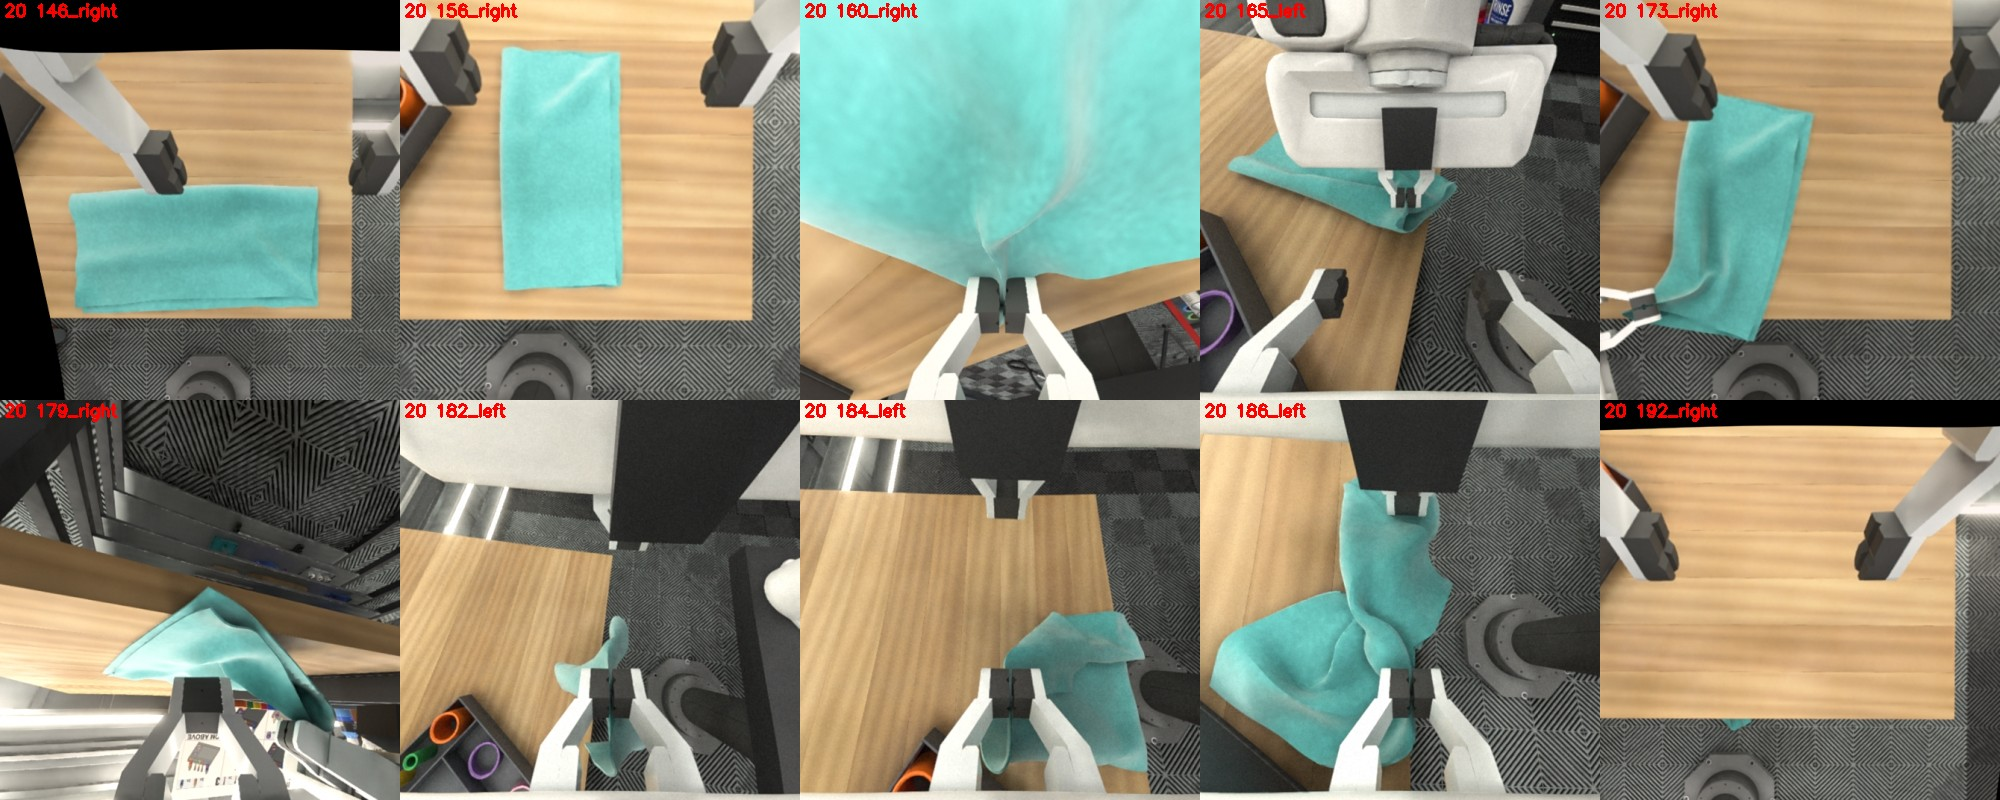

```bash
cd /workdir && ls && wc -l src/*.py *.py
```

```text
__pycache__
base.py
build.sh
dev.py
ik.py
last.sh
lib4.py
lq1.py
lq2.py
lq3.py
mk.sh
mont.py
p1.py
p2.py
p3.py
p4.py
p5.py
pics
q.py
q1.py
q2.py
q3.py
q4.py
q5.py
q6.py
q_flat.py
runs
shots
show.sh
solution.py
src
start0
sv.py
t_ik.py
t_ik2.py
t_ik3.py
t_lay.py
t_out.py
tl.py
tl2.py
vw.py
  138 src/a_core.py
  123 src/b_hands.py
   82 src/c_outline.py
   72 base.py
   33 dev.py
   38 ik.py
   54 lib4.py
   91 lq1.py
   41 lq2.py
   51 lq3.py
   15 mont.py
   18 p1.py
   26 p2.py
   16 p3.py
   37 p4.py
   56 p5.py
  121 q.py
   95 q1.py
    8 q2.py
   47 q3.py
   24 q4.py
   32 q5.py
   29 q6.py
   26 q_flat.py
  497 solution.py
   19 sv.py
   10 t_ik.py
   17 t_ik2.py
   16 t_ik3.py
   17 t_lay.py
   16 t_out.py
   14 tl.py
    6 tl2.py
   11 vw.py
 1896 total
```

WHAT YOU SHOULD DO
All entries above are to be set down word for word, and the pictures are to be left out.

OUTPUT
```bash
cd /workdir && ls && wc -l src/*.py *.py
```

```text
__pycache__
base.py
build.sh
dev.py
ik.py
last.sh
lib4.py
lq1.py
lq2.py
lq3.py
mk.sh
mont.py
p1.py
p2.py
p3.py
p4.py
p5.py
pics
q.py
q1.py
q2.py
q3.py
q4.py
q5.py
q6.py
q_flat.py
runs
shots
show.sh
solution.py
src
start0
sv.py
t_ik.py
t_ik2.py
t_ik3.py
t_lay.py
t_out.py
tl.py
tl2.py
vw.py
  138 src/a_core.py
  123 src/b_hands.py
   82 src/c_outline.py
   72 base.py
   33 dev.py
   38 ik.py
   54 lib4.py
   91 lq1.py
   41 lq2.py
   51 lq3.py
   15 mont.py
   18 p1.py
   26 p2.py
   16 p3.py
   37 p4.py
   56 p5.py
  121 q.py
   95 q1.py
    8 q2.py
   47 q3.py
   24 q4.py
   32 q5.py
   29 q6.py
   26 q_flat.py
  497 solution.py
   19 sv.py
   10 t_ik.py
   17 t_ik2.py
   16 t_ik3.py
   17 t_lay.py
   16 t_out.py
   14 tl.py
    6 tl2.py
   11 vw.py
 1896 total
```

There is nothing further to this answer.